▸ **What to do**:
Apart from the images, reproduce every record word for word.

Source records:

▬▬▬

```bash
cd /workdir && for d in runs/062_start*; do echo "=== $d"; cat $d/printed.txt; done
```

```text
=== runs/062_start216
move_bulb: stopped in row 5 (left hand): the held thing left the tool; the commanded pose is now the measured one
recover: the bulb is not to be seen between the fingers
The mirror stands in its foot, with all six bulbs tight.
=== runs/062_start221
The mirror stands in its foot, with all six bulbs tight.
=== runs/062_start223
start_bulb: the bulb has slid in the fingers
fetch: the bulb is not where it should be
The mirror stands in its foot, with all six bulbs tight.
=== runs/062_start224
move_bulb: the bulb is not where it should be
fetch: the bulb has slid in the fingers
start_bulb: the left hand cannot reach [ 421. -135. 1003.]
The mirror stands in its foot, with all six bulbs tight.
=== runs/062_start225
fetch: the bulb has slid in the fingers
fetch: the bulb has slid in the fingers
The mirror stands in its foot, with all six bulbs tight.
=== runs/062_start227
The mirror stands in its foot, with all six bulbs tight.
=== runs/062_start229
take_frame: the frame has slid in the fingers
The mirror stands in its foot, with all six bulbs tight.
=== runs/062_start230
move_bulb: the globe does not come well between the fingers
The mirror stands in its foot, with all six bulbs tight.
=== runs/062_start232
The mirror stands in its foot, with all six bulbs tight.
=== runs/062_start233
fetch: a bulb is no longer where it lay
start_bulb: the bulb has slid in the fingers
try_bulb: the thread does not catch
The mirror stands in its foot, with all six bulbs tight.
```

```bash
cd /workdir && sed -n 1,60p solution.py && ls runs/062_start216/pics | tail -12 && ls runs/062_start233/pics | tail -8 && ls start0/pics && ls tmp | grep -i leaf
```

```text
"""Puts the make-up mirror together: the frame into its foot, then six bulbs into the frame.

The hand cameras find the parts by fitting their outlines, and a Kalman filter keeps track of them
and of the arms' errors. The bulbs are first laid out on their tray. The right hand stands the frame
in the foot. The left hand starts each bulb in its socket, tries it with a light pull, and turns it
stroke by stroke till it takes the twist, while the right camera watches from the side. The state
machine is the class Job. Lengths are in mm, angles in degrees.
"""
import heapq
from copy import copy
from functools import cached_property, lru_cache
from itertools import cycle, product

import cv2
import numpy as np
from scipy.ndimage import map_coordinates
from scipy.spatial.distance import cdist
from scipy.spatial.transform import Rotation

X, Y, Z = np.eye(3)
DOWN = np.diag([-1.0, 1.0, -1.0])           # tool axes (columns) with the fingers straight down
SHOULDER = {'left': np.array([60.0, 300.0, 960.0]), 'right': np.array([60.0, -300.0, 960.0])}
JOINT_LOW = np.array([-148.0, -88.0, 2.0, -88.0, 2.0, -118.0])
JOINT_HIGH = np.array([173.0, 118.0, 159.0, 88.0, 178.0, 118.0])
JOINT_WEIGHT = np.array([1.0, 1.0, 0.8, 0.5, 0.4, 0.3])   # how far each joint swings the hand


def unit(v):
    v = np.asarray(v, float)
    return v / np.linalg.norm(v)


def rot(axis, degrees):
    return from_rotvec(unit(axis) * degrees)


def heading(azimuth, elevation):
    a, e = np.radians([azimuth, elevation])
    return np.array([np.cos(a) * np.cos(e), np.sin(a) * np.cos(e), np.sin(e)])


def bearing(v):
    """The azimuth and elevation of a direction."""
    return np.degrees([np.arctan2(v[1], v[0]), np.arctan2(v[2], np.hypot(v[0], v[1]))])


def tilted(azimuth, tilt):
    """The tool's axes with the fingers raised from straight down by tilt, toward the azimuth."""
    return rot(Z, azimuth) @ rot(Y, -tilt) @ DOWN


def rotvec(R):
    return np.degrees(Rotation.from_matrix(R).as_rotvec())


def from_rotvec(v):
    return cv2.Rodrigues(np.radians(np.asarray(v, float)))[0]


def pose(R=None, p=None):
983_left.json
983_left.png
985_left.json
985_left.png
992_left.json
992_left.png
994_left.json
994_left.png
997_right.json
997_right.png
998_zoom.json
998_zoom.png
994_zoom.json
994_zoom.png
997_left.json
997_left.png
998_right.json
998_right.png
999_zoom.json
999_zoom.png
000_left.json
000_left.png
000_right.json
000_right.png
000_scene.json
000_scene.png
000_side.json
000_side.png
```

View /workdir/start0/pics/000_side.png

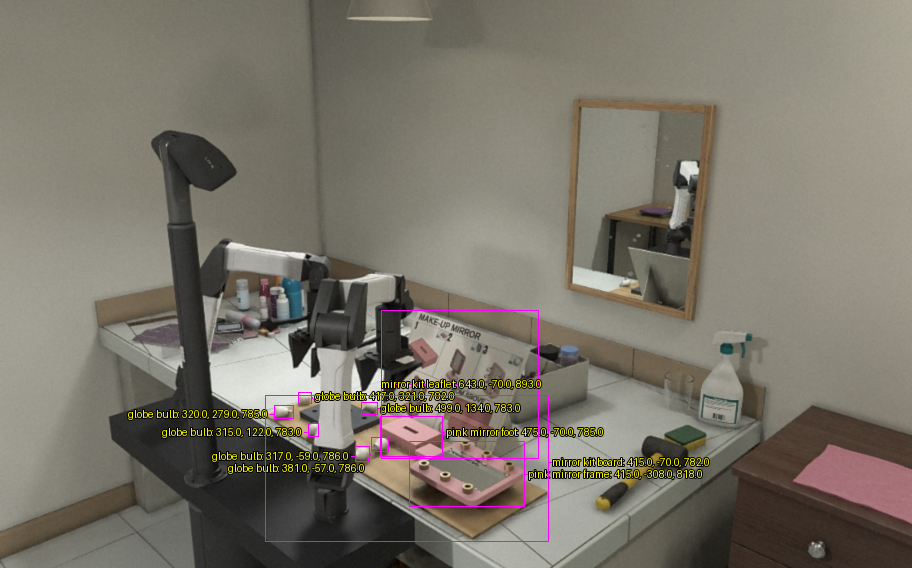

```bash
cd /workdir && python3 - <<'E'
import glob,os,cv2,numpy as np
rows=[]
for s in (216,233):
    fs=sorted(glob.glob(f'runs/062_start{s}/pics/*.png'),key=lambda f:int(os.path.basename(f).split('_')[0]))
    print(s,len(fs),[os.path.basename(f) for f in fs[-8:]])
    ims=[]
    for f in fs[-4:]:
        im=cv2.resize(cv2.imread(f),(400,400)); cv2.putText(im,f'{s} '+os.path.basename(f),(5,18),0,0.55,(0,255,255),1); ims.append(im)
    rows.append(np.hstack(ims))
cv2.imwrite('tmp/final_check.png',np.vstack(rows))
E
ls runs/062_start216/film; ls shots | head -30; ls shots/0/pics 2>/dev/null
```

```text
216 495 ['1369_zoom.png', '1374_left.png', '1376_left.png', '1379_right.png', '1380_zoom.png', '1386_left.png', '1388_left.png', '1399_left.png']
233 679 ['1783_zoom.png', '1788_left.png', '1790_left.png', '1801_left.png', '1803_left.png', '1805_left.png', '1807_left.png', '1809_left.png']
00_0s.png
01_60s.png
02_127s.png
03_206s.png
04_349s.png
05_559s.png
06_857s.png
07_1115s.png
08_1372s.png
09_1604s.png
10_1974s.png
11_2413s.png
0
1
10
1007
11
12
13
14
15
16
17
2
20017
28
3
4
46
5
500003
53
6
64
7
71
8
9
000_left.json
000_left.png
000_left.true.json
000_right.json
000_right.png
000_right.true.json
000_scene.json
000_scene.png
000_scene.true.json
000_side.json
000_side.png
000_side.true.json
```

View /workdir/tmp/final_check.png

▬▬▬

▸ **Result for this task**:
```bash
cd /workdir && for d in runs/062_start*; do echo "=== $d"; cat $d/printed.txt; done
```

```text
=== runs/062_start216
move_bulb: stopped in row 5 (left hand): the held thing left the tool; the commanded pose is now the measured one
recover: the bulb is not to be seen between the fingers
The mirror stands in its foot, with all six bulbs tight.
=== runs/062_start221
The mirror stands in its foot, with all six bulbs tight.
=== runs/062_start223
start_bulb: the bulb has slid in the fingers
fetch: the bulb is not where it should be
The mirror stands in its foot, with all six bulbs tight.
=== runs/062_start224
move_bulb: the bulb is not where it should be
fetch: the bulb has slid in the fingers
start_bulb: the left hand cannot reach [ 421. -135. 1003.]
The mirror stands in its foot, with all six bulbs tight.
=== runs/062_start225
fetch: the bulb has slid in the fingers
fetch: the bulb has slid in the fingers
The mirror stands in its foot, with all six bulbs tight.
=== runs/062_start227
The mirror stands in its foot, with all six bulbs tight.
=== runs/062_start229
take_frame: the frame has slid in the fingers
The mirror stands in its foot, with all six bulbs tight.
=== runs/062_start230
move_bulb: the globe does not come well between the fingers
The mirror stands in its foot, with all six bulbs tight.
=== runs/062_start232
The mirror stands in its foot, with all six bulbs tight.
=== runs/062_start233
fetch: a bulb is no longer where it lay
start_bulb: the bulb has slid in the fingers
try_bulb: the thread does not catch
The mirror stands in its foot, with all six bulbs tight.
```

```bash
cd /workdir && sed -n 1,60p solution.py && ls runs/062_start216/pics | tail -12 && ls runs/062_start233/pics | tail -8 && ls start0/pics && ls tmp | grep -i leaf
```

```text
"""Puts the make-up mirror together: the frame into its foot, then six bulbs into the frame.

The hand cameras find the parts by fitting their outlines, and a Kalman filter keeps track of them
and of the arms' errors. The bulbs are first laid out on their tray. The right hand stands the frame
in the foot. The left hand starts each bulb in its socket, tries it with a light pull, and turns it
stroke by stroke till it takes the twist, while the right camera watches from the side. The state
machine is the class Job. Lengths are in mm, angles in degrees.
"""
import heapq
from copy import copy
from functools import cached_property, lru_cache
from itertools import cycle, product

import cv2
import numpy as np
from scipy.ndimage import map_coordinates
from scipy.spatial.distance import cdist
from scipy.spatial.transform import Rotation

X, Y, Z = np.eye(3)
DOWN = np.diag([-1.0, 1.0, -1.0])           # tool axes (columns) with the fingers straight down
SHOULDER = {'left': np.array([60.0, 300.0, 960.0]), 'right': np.array([60.0, -300.0, 960.0])}
JOINT_LOW = np.array([-148.0, -88.0, 2.0, -88.0, 2.0, -118.0])
JOINT_HIGH = np.array([173.0, 118.0, 159.0, 88.0, 178.0, 118.0])
JOINT_WEIGHT = np.array([1.0, 1.0, 0.8, 0.5, 0.4, 0.3])   # how far each joint swings the hand


def unit(v):
    v = np.asarray(v, float)
    return v / np.linalg.norm(v)


def rot(axis, degrees):
    return from_rotvec(unit(axis) * degrees)


def heading(azimuth, elevation):
    a, e = np.radians([azimuth, elevation])
    return np.array([np.cos(a) * np.cos(e), np.sin(a) * np.cos(e), np.sin(e)])


def bearing(v):
    """The azimuth and elevation of a direction."""
    return np.degrees([np.arctan2(v[1], v[0]), np.arctan2(v[2], np.hypot(v[0], v[1]))])


def tilted(azimuth, tilt):
    """The tool's axes with the fingers raised from straight down by tilt, toward the azimuth."""
    return rot(Z, azimuth) @ rot(Y, -tilt) @ DOWN


def rotvec(R):
    return np.degrees(Rotation.from_matrix(R).as_rotvec())


def from_rotvec(v):
    return cv2.Rodrigues(np.radians(np.asarray(v, float)))[0]


def pose(R=None, p=None):
983_left.json
983_left.png
985_left.json
985_left.png
992_left.json
992_left.png
994_left.json
994_left.png
997_right.json
997_right.png
998_zoom.json
998_zoom.png
994_zoom.json
994_zoom.png
997_left.json
997_left.png
998_right.json
998_right.png
999_zoom.json
999_zoom.png
000_left.json
000_left.png
000_right.json
000_right.png
000_scene.json
000_scene.png
000_side.json
000_side.png
```

View /workdir/start0/pics/000_side.png


```bash
cd /workdir && python3 - <<'E'
import glob,os,cv2,numpy as np
rows=[]
for s in (216,233):
    fs=sorted(glob.glob(f'runs/062_start{s}/pics/*.png'),key=lambda f:int(os.path.basename(f).split('_')[0]))
    print(s,len(fs),[os.path.basename(f) for f in fs[-8:]])
    ims=[]
    for f in fs[-4:]:
        im=cv2.resize(cv2.imread(f),(400,400)); cv2.putText(im,f'{s} '+os.path.basename(f),(5,18),0,0.55,(0,255,255),1); ims.append(im)
    rows.append(np.hstack(ims))
cv2.imwrite('tmp/final_check.png',np.vstack(rows))
E
ls runs/062_start216/film; ls shots | head -30; ls shots/0/pics 2>/dev/null
```

```text
216 495 ['1369_zoom.png', '1374_left.png', '1376_left.png', '1379_right.png', '1380_zoom.png', '1386_left.png', '1388_left.png', '1399_left.png']
233 679 ['1783_zoom.png', '1788_left.png', '1790_left.png', '1801_left.png', '1803_left.png', '1805_left.png', '1807_left.png', '1809_left.png']
00_0s.png
01_60s.png
02_127s.png
03_206s.png
04_349s.png
05_559s.png
06_857s.png
07_1115s.png
08_1372s.png
09_1604s.png
10_1974s.png
11_2413s.png
0
1
10
1007
11
12
13
14
15
16
17
2
20017
28
3
4
46
5
500003
53
6
64
7
71
8
9
000_left.json
000_left.png
000_left.true.json
000_right.json
000_right.png
000_right.true.json
000_scene.json
000_scene.png
000_scene.true.json
000_side.json
000_side.png
000_side.true.json
```

View /workdir/tmp/final_check.png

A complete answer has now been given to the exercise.